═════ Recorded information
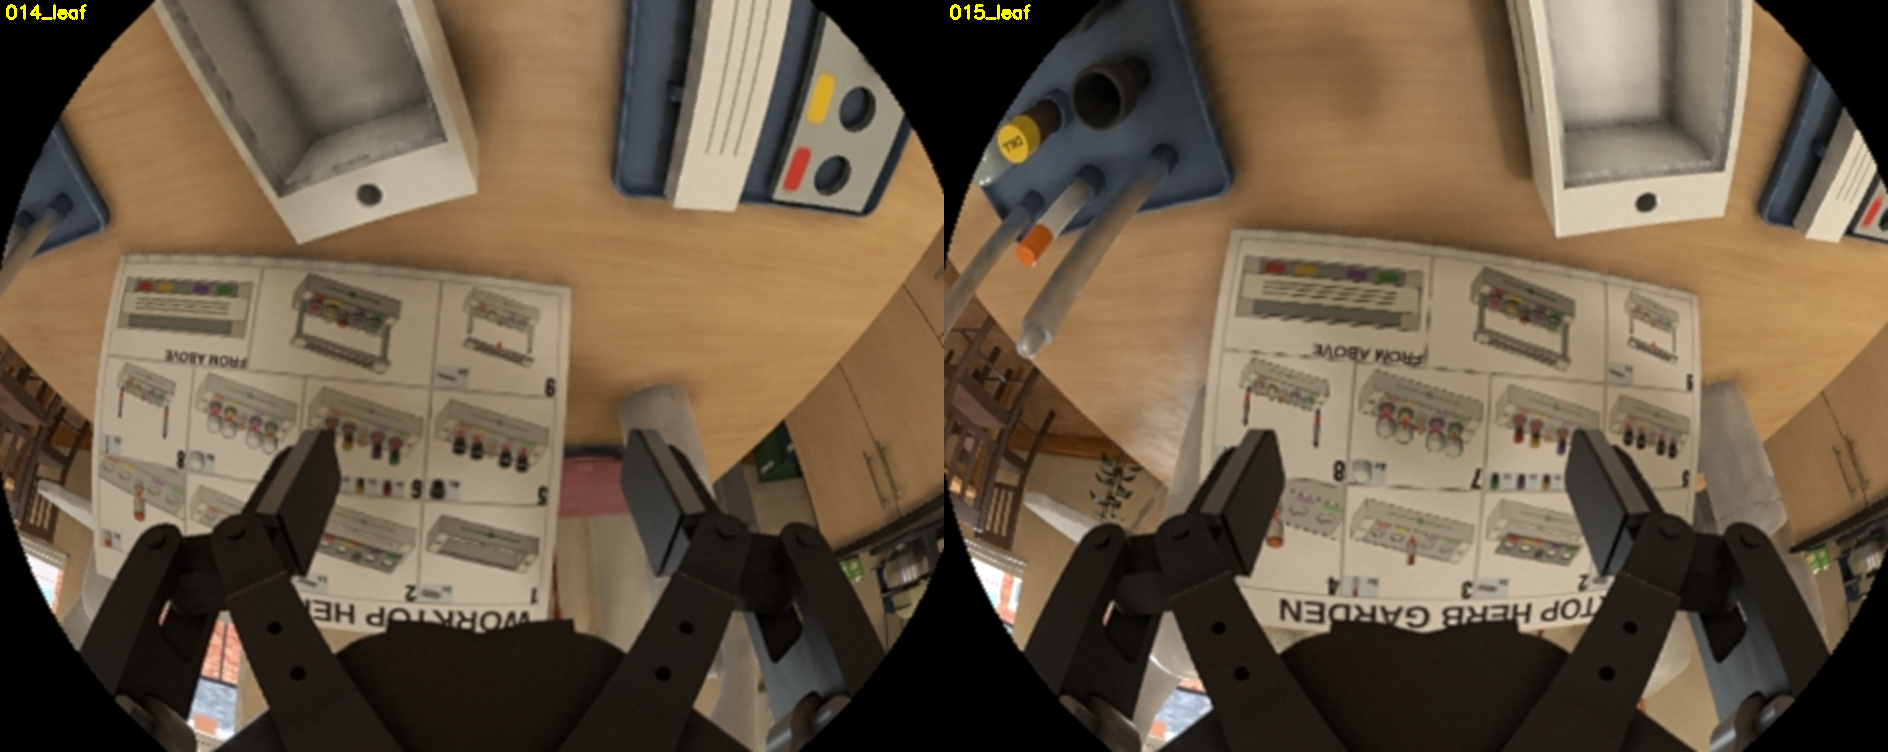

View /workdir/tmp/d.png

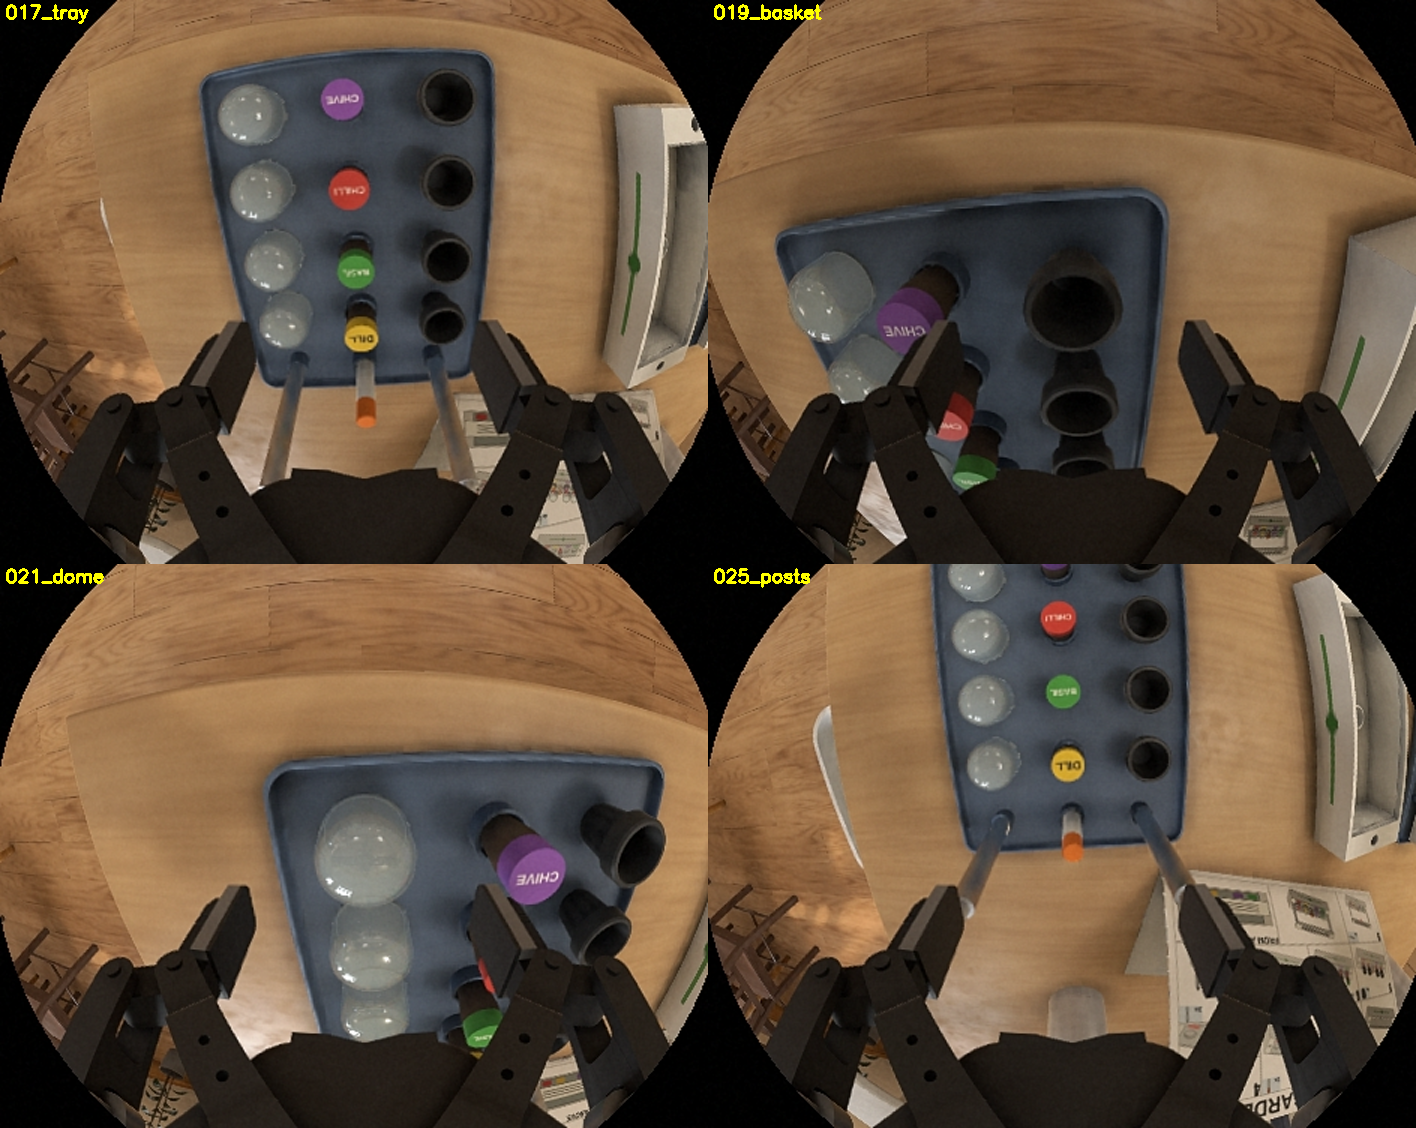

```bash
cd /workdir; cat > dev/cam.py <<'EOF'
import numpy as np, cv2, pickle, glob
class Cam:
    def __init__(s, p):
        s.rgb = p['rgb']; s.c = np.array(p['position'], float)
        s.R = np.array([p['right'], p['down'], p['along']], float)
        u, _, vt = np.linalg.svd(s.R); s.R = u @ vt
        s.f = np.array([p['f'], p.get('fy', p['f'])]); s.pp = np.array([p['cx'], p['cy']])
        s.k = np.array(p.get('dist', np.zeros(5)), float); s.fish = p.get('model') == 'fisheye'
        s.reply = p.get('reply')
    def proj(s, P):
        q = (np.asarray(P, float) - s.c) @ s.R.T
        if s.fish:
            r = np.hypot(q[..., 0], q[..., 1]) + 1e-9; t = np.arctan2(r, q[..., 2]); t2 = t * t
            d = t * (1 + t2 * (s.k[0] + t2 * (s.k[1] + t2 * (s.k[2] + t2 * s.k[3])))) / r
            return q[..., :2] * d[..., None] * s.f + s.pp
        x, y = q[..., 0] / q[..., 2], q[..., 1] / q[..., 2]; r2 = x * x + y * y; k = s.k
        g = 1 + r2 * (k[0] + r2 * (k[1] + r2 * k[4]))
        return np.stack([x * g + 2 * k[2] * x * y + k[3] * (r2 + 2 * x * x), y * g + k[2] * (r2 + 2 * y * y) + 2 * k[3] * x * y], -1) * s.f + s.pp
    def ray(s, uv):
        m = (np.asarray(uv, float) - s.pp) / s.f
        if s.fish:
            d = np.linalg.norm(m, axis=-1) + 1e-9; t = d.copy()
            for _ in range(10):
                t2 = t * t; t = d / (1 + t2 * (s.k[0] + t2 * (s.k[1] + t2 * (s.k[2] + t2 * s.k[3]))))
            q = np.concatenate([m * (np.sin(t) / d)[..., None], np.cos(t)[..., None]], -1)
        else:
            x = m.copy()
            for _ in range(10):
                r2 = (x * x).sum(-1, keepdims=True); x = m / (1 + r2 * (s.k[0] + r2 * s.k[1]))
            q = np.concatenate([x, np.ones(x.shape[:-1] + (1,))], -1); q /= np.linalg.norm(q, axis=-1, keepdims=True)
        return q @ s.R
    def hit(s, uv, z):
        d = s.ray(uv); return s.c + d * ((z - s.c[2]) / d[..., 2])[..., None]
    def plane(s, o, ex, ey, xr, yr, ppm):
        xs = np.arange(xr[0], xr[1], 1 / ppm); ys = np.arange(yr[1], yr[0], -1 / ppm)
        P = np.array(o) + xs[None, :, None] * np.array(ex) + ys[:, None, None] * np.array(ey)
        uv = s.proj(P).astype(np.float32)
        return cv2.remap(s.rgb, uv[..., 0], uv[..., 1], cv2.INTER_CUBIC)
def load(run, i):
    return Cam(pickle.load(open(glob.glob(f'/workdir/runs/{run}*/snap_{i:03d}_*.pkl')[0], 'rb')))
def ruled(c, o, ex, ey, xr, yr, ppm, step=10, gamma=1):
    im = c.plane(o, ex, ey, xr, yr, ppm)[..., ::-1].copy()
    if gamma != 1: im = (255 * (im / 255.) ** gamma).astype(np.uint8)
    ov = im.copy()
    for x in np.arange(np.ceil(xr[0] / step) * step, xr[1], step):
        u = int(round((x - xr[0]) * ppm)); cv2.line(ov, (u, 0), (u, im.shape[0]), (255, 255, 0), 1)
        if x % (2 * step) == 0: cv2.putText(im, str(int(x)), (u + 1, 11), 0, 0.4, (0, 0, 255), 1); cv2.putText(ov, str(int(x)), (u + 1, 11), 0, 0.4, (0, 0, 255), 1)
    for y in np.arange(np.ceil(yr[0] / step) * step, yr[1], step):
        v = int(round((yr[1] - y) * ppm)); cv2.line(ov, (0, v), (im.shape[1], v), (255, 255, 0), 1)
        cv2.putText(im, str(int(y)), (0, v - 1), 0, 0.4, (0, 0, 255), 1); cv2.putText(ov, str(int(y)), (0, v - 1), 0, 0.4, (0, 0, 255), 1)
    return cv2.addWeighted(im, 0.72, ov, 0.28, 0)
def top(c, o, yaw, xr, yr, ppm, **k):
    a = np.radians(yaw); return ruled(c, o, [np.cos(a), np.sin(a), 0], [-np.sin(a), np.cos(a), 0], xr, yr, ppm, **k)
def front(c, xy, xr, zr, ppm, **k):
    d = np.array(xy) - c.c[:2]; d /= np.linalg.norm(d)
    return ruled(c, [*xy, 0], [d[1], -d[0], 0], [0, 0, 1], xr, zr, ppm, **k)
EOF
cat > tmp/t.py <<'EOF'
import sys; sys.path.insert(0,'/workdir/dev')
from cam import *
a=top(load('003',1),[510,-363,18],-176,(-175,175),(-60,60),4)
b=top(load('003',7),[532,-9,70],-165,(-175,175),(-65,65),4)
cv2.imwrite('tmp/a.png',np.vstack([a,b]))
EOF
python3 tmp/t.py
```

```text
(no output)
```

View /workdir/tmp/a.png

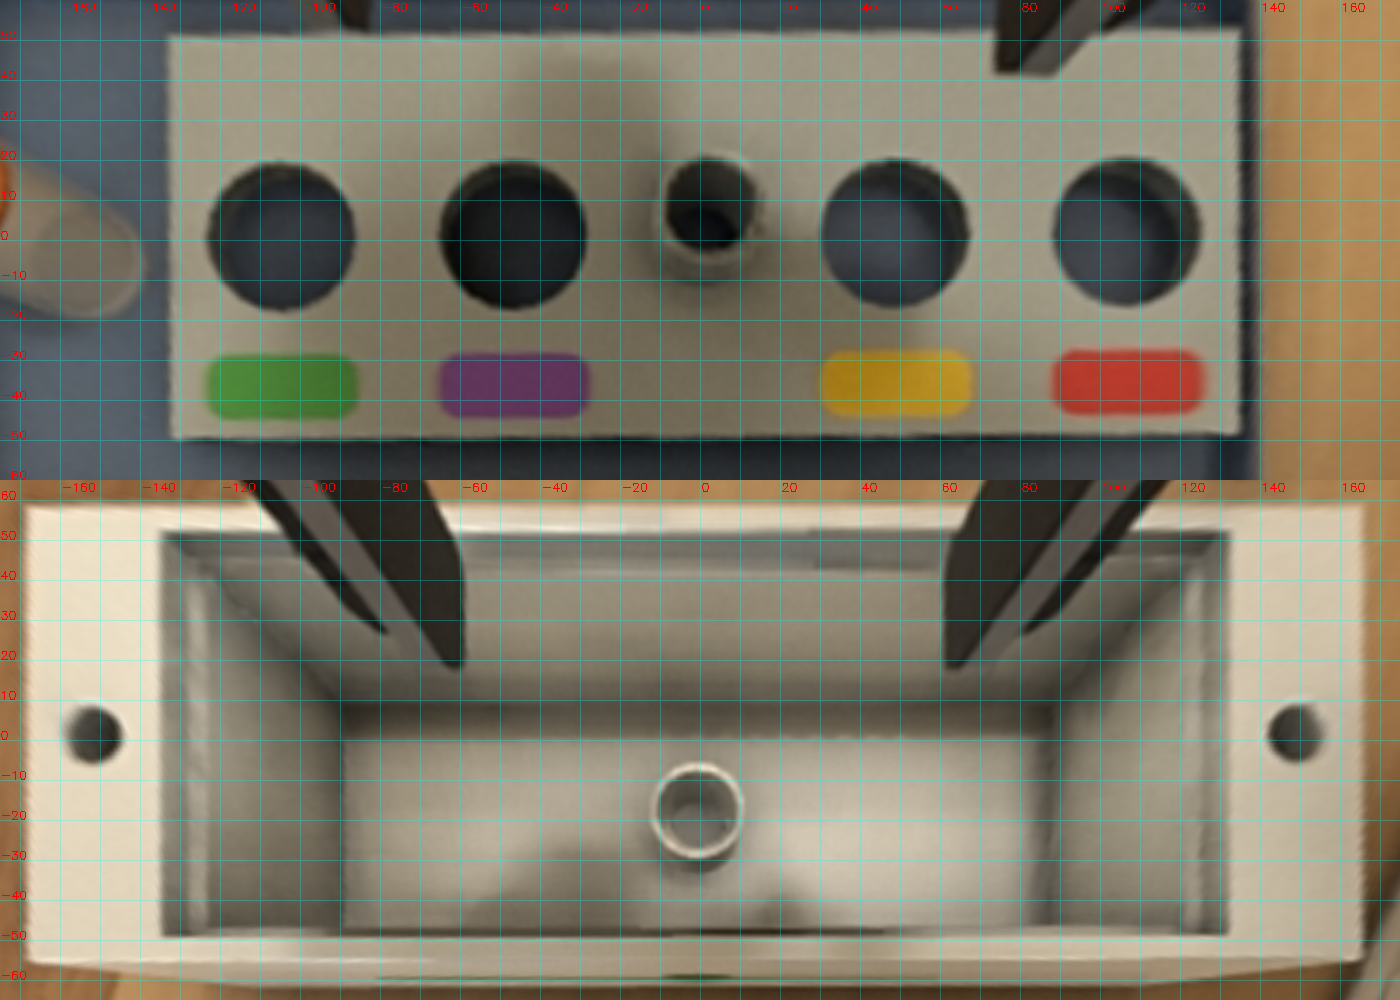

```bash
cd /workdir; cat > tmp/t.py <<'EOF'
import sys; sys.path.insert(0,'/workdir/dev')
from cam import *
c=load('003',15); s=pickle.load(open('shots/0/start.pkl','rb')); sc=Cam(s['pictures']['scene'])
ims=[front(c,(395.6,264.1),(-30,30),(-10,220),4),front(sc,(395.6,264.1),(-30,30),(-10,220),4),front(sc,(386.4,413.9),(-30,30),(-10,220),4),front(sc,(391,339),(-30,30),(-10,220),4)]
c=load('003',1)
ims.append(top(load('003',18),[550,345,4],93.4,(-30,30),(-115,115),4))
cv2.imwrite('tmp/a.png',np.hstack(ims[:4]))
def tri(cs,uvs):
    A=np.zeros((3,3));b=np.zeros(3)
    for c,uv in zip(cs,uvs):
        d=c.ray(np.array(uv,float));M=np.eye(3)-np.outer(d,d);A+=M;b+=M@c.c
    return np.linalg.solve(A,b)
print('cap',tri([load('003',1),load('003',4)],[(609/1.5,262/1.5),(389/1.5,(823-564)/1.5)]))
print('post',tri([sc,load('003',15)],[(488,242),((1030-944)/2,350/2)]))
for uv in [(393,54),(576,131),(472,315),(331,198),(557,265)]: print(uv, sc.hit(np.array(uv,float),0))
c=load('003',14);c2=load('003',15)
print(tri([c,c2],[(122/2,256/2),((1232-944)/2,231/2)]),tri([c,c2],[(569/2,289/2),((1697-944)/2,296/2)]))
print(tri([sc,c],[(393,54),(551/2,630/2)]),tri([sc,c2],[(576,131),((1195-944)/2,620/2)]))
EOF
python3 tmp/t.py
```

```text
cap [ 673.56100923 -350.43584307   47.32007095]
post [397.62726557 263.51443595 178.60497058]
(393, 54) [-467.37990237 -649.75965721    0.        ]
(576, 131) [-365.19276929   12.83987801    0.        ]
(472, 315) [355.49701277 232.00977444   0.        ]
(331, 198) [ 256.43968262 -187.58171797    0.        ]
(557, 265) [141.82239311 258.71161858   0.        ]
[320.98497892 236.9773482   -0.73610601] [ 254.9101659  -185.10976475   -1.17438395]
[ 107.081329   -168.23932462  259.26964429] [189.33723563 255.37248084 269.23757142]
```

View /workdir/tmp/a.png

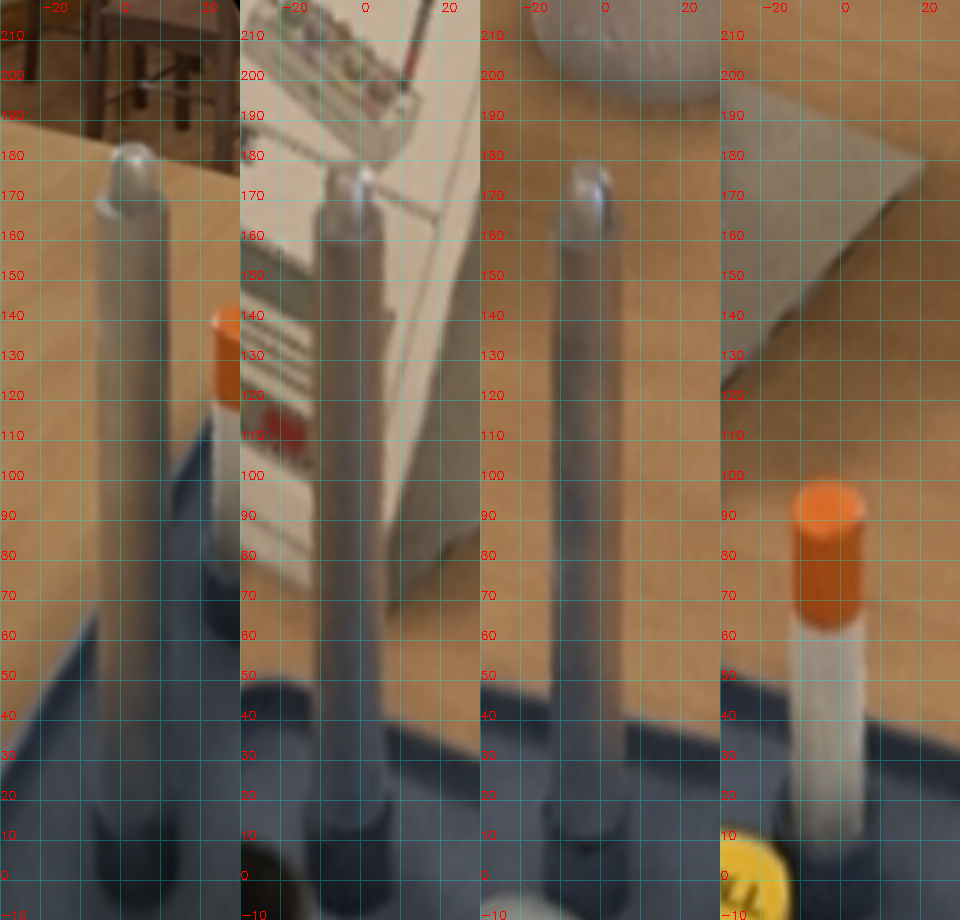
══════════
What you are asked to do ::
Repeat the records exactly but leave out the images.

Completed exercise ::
View /workdir/tmp/d.png


```bash
cd /workdir; cat > dev/cam.py <<'EOF'
import numpy as np, cv2, pickle, glob
class Cam:
    def __init__(s, p):
        s.rgb = p['rgb']; s.c = np.array(p['position'], float)
        s.R = np.array([p['right'], p['down'], p['along']], float)
        u, _, vt = np.linalg.svd(s.R); s.R = u @ vt
        s.f = np.array([p['f'], p.get('fy', p['f'])]); s.pp = np.array([p['cx'], p['cy']])
        s.k = np.array(p.get('dist', np.zeros(5)), float); s.fish = p.get('model') == 'fisheye'
        s.reply = p.get('reply')
    def proj(s, P):
        q = (np.asarray(P, float) - s.c) @ s.R.T
        if s.fish:
            r = np.hypot(q[..., 0], q[..., 1]) + 1e-9; t = np.arctan2(r, q[..., 2]); t2 = t * t
            d = t * (1 + t2 * (s.k[0] + t2 * (s.k[1] + t2 * (s.k[2] + t2 * s.k[3])))) / r
            return q[..., :2] * d[..., None] * s.f + s.pp
        x, y = q[..., 0] / q[..., 2], q[..., 1] / q[..., 2]; r2 = x * x + y * y; k = s.k
        g = 1 + r2 * (k[0] + r2 * (k[1] + r2 * k[4]))
        return np.stack([x * g + 2 * k[2] * x * y + k[3] * (r2 + 2 * x * x), y * g + k[2] * (r2 + 2 * y * y) + 2 * k[3] * x * y], -1) * s.f + s.pp
    def ray(s, uv):
        m = (np.asarray(uv, float) - s.pp) / s.f
        if s.fish:
            d = np.linalg.norm(m, axis=-1) + 1e-9; t = d.copy()
            for _ in range(10):
                t2 = t * t; t = d / (1 + t2 * (s.k[0] + t2 * (s.k[1] + t2 * (s.k[2] + t2 * s.k[3]))))
            q = np.concatenate([m * (np.sin(t) / d)[..., None], np.cos(t)[..., None]], -1)
        else:
            x = m.copy()
            for _ in range(10):
                r2 = (x * x).sum(-1, keepdims=True); x = m / (1 + r2 * (s.k[0] + r2 * s.k[1]))
            q = np.concatenate([x, np.ones(x.shape[:-1] + (1,))], -1); q /= np.linalg.norm(q, axis=-1, keepdims=True)
        return q @ s.R
    def hit(s, uv, z):
        d = s.ray(uv); return s.c + d * ((z - s.c[2]) / d[..., 2])[..., None]
    def plane(s, o, ex, ey, xr, yr, ppm):
        xs = np.arange(xr[0], xr[1], 1 / ppm); ys = np.arange(yr[1], yr[0], -1 / ppm)
        P = np.array(o) + xs[None, :, None] * np.array(ex) + ys[:, None, None] * np.array(ey)
        uv = s.proj(P).astype(np.float32)
        return cv2.remap(s.rgb, uv[..., 0], uv[..., 1], cv2.INTER_CUBIC)
def load(run, i):
    return Cam(pickle.load(open(glob.glob(f'/workdir/runs/{run}*/snap_{i:03d}_*.pkl')[0], 'rb')))
def ruled(c, o, ex, ey, xr, yr, ppm, step=10, gamma=1):
    im = c.plane(o, ex, ey, xr, yr, ppm)[..., ::-1].copy()
    if gamma != 1: im = (255 * (im / 255.) ** gamma).astype(np.uint8)
    ov = im.copy()
    for x in np.arange(np.ceil(xr[0] / step) * step, xr[1], step):
        u = int(round((x - xr[0]) * ppm)); cv2.line(ov, (u, 0), (u, im.shape[0]), (255, 255, 0), 1)
        if x % (2 * step) == 0: cv2.putText(im, str(int(x)), (u + 1, 11), 0, 0.4, (0, 0, 255), 1); cv2.putText(ov, str(int(x)), (u + 1, 11), 0, 0.4, (0, 0, 255), 1)
    for y in np.arange(np.ceil(yr[0] / step) * step, yr[1], step):
        v = int(round((yr[1] - y) * ppm)); cv2.line(ov, (0, v), (im.shape[1], v), (255, 255, 0), 1)
        cv2.putText(im, str(int(y)), (0, v - 1), 0, 0.4, (0, 0, 255), 1); cv2.putText(ov, str(int(y)), (0, v - 1), 0, 0.4, (0, 0, 255), 1)
    return cv2.addWeighted(im, 0.72, ov, 0.28, 0)
def top(c, o, yaw, xr, yr, ppm, **k):
    a = np.radians(yaw); return ruled(c, o, [np.cos(a), np.sin(a), 0], [-np.sin(a), np.cos(a), 0], xr, yr, ppm, **k)
def front(c, xy, xr, zr, ppm, **k):
    d = np.array(xy) - c.c[:2]; d /= np.linalg.norm(d)
    return ruled(c, [*xy, 0], [d[1], -d[0], 0], [0, 0, 1], xr, zr, ppm, **k)
EOF
cat > tmp/t.py <<'EOF'
import sys; sys.path.insert(0,'/workdir/dev')
from cam import *
a=top(load('003',1),[510,-363,18],-176,(-175,175),(-60,60),4)
b=top(load('003',7),[532,-9,70],-165,(-175,175),(-65,65),4)
cv2.imwrite('tmp/a.png',np.vstack([a,b]))
EOF
python3 tmp/t.py
```

```text
(no output)
```

View /workdir/tmp/a.png


```bash
cd /workdir; cat > tmp/t.py <<'EOF'
import sys; sys.path.insert(0,'/workdir/dev')
from cam import *
c=load('003',15); s=pickle.load(open('shots/0/start.pkl','rb')); sc=Cam(s['pictures']['scene'])
ims=[front(c,(395.6,264.1),(-30,30),(-10,220),4),front(sc,(395.6,264.1),(-30,30),(-10,220),4),front(sc,(386.4,413.9),(-30,30),(-10,220),4),front(sc,(391,339),(-30,30),(-10,220),4)]
c=load('003',1)
ims.append(top(load('003',18),[550,345,4],93.4,(-30,30),(-115,115),4))
cv2.imwrite('tmp/a.png',np.hstack(ims[:4]))
def tri(cs,uvs):
    A=np.zeros((3,3));b=np.zeros(3)
    for c,uv in zip(cs,uvs):
        d=c.ray(np.array(uv,float));M=np.eye(3)-np.outer(d,d);A+=M;b+=M@c.c
    return np.linalg.solve(A,b)
print('cap',tri([load('003',1),load('003',4)],[(609/1.5,262/1.5),(389/1.5,(823-564)/1.5)]))
print('post',tri([sc,load('003',15)],[(488,242),((1030-944)/2,350/2)]))
for uv in [(393,54),(576,131),(472,315),(331,198),(557,265)]: print(uv, sc.hit(np.array(uv,float),0))
c=load('003',14);c2=load('003',15)
print(tri([c,c2],[(122/2,256/2),((1232-944)/2,231/2)]),tri([c,c2],[(569/2,289/2),((1697-944)/2,296/2)]))
print(tri([sc,c],[(393,54),(551/2,630/2)]),tri([sc,c2],[(576,131),((1195-944)/2,620/2)]))
EOF
python3 tmp/t.py
```

```text
cap [ 673.56100923 -350.43584307   47.32007095]
post [397.62726557 263.51443595 178.60497058]
(393, 54) [-467.37990237 -649.75965721    0.        ]
(576, 131) [-365.19276929   12.83987801    0.        ]
(472, 315) [355.49701277 232.00977444   0.        ]
(331, 198) [ 256.43968262 -187.58171797    0.        ]
(557, 265) [141.82239311 258.71161858   0.        ]
[320.98497892 236.9773482   -0.73610601] [ 254.9101659  -185.10976475   -1.17438395]
[ 107.081329   -168.23932462  259.26964429] [189.33723563 255.37248084 269.23757142]
```

View /workdir/tmp/a.png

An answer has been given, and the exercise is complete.